En él, me encontré con mi equipo favorito, al cual no le había ido muy bien en el campeonato de liga, dirigido por un entrenador circunspecto, delgado y bien peinado (Nada que ver con el gordo de pelos parados del domingo), quien con su estrategia en la dirección del juego, en el último minuto, salvó de una segura derrota a su equipo: un país goleado por el equipo contrario, formado éste por la corrupción, la injusticia, el crimen organizado y el hambre, llevándolo a una victoria inesperada, mientras cien millones de mexicanos que habían llenado un enorme estadio, lloraban y saltaban emocionados como nunca antes lo habían hecho por otro equipo; celebrando el cambio logrado, se convulsionaban imitando al gordo recién mencionado que parecía poseído (quien para mí se hizo merecedor a un premio cinematográfico, pues fácilmente superaría con su actuación a aquella Linda Blair protagonista del film “El Exorcista”).
“¡Sí se pudo, sí se pudo! ¡Acabamos, vencimos todos nosotros! ¡Con nuestro apoyo al equipo, acabamos con el flagelo de la derrota!”
Gritaban en coro, se abrazaban entre sí, sonaban platillos, tambores y cornetas, y salían a las calles en sus automóviles tocando sus cláxones, enarbolando miles de lábaros patrios, y todos ellos se reunieron alrededor de un gigantesco Ángel de la independencia, pretores de una felicidad pocas veces vista.

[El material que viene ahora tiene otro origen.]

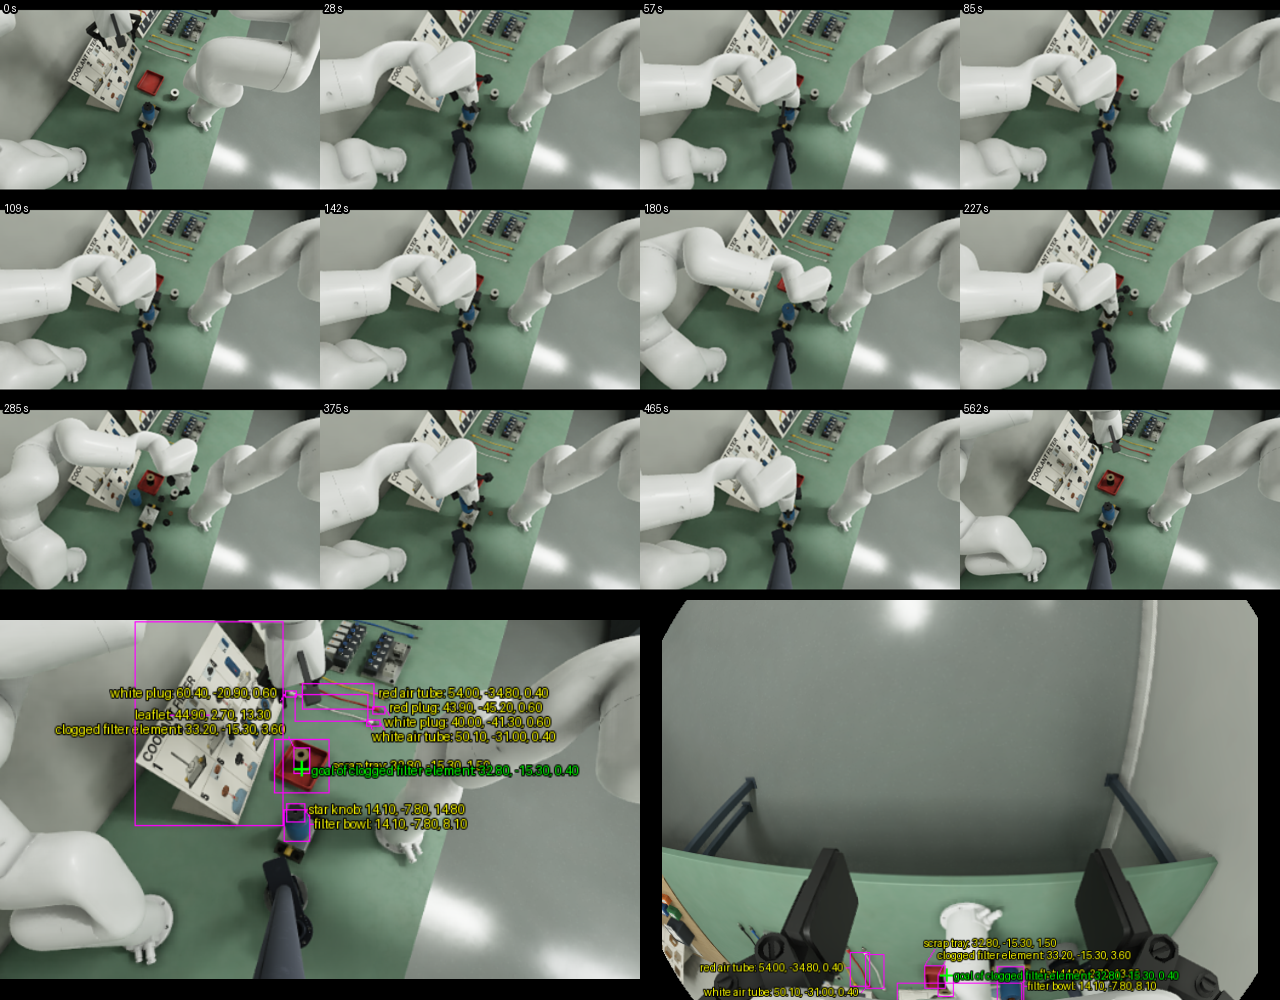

Y un sincero comunicador gritaba: “¡milagro, milagro, ganó México, México es campeón! Vencimos al enemigo cuando el juego ya lo dábamos por perdido”. En tanto, el ángel se sacudía y se estremecía por la masiva crisis convulsiva (como en aquella época pasada en que no pudo sostenerse en su pedestal), sólo que en esta ocasión, parecía que nada lo haría caer. Y yo lloraba súper emocionado ¡Esto sí es un verdadero milagro! ¡Por fin, mi equipo es el ídolo, recuperó a sus fans! Y entonces, en ese momento… desperté.